Snap have a new feature called Spotlight where they encourage people to publicly post videos — with a $1 million a day handed to the creators of the best ones. Clearly an attempt to get more TikTok like content, but with the safety net of incentives to keep the quality of the content high. One issue we hear about TikTok is that there is a lot of dodgy content — to be fair this tends to be from light / new users where the algorithm possibly hasn’t quite sussed them yet. Snap have also acquired Voisey — a UK app that lets people add their own vocals to music. Yes that does sound quite like Musicallly, the app TikTok was born from
As the app features blend, what differentiates them? This piece argues that it is about the network, but also making the point that Snap is still all about creation;
The next big thing? Maybe it’s Yubo — a social app out of France that helps people meet other people in chat rooms — and is funded by users making in app purchases to highlight their profile or chat room.

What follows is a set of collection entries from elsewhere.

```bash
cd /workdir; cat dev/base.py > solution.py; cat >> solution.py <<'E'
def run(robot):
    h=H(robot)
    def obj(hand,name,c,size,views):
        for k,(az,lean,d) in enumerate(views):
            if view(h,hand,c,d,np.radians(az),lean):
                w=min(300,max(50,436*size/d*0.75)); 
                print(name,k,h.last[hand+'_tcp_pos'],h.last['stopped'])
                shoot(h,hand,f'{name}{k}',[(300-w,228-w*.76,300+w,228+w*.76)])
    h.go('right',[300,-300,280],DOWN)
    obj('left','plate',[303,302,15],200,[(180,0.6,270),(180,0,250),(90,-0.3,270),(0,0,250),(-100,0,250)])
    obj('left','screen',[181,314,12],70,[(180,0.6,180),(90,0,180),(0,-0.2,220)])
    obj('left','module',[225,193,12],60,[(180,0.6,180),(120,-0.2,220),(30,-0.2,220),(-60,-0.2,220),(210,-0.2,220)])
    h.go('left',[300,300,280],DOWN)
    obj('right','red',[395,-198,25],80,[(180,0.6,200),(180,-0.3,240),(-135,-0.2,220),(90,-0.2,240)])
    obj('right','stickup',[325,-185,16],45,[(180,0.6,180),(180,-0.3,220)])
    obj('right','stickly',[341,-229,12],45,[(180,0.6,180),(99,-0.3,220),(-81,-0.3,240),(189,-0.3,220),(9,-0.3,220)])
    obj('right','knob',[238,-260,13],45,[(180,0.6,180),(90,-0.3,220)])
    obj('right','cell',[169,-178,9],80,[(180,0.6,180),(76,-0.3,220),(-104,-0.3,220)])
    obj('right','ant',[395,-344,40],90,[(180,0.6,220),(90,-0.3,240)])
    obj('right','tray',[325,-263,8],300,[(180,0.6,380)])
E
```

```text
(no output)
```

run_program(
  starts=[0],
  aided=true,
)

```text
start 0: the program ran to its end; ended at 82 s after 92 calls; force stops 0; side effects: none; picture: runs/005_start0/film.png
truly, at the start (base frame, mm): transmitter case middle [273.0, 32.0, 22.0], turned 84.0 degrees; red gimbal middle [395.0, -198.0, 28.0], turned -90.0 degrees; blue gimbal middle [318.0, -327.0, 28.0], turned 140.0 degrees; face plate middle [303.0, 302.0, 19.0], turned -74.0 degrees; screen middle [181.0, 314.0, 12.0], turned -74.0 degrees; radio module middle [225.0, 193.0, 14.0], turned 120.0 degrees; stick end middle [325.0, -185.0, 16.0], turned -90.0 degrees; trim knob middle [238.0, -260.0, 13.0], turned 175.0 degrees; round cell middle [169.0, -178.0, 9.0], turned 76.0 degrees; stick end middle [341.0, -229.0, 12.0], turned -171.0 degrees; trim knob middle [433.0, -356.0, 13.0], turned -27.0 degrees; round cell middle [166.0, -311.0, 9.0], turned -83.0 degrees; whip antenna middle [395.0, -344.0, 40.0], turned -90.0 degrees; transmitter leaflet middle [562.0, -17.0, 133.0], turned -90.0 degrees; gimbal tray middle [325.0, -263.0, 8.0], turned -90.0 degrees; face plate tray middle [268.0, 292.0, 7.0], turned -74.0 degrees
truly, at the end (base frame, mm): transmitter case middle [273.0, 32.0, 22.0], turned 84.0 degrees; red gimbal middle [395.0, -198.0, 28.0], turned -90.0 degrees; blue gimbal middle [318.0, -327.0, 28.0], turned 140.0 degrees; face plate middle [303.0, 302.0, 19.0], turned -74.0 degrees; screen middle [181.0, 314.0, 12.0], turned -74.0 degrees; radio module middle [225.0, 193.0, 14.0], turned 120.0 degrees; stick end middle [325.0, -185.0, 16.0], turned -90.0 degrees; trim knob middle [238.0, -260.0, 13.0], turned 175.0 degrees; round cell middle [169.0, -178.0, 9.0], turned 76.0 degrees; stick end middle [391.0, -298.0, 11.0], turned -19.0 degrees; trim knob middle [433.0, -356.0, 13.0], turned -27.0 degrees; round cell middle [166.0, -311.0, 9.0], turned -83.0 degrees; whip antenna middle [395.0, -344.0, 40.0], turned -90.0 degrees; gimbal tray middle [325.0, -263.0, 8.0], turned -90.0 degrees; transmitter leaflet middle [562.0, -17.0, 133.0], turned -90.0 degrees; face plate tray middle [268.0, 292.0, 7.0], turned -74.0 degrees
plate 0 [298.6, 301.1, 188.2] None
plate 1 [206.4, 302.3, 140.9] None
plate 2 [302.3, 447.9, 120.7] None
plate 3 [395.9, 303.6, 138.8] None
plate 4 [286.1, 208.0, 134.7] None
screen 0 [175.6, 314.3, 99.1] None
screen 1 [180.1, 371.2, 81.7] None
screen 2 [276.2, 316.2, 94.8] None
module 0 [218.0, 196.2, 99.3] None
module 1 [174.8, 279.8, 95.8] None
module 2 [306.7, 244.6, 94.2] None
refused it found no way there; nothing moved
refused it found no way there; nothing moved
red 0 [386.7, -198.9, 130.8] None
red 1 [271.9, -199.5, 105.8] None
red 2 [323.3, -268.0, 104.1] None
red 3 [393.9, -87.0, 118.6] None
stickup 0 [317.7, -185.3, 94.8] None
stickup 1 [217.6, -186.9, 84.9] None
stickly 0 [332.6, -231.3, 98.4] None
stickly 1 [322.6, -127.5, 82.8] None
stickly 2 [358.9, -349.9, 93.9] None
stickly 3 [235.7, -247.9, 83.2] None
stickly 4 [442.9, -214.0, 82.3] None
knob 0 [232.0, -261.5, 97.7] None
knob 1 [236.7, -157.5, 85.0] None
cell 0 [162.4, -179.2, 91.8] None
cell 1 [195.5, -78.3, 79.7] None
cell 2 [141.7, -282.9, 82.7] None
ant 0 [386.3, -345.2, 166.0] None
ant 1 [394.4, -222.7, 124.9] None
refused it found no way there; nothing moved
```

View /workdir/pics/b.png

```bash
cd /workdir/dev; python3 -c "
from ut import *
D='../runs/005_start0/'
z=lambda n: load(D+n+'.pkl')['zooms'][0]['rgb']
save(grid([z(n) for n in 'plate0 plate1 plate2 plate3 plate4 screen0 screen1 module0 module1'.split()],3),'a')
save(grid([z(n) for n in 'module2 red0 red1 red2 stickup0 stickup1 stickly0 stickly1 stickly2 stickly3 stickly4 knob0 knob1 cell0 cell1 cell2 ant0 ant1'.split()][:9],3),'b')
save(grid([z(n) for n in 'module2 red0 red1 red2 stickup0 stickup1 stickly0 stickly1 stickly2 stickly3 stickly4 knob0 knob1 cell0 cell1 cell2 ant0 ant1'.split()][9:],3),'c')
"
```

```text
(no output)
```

The raw material for all these apps is the users energy and creativity. Snap have a festival for AR creators next month to celebrate this and a new AR partnership with Verizon around 5G. This tweet shows how creative TikTokers can be — taking the Duet feature to a new level.
Advertisers continue to be entranced by these audiences — witness the great quarter Snap just had and the brand count on TikTok — we covered Chipotle and Halloween in the latest TikTokCreative mail. Snap is improving their ad suite with more bid types and objectives.
And these platforms are helped by Facebook having issues with ad load — more evidence for my Peak Ads theory from the WSJ.
Future to buy GoCompare in deal valuing comparison site at £594m — Content & Commerce
Inside A16z’s Media Operations. “A media firm monetized with Venture Capital”
Finally… the New York Times calls out the buzzwords and jargon we all overuse. The Strange Language of Modern Marketing.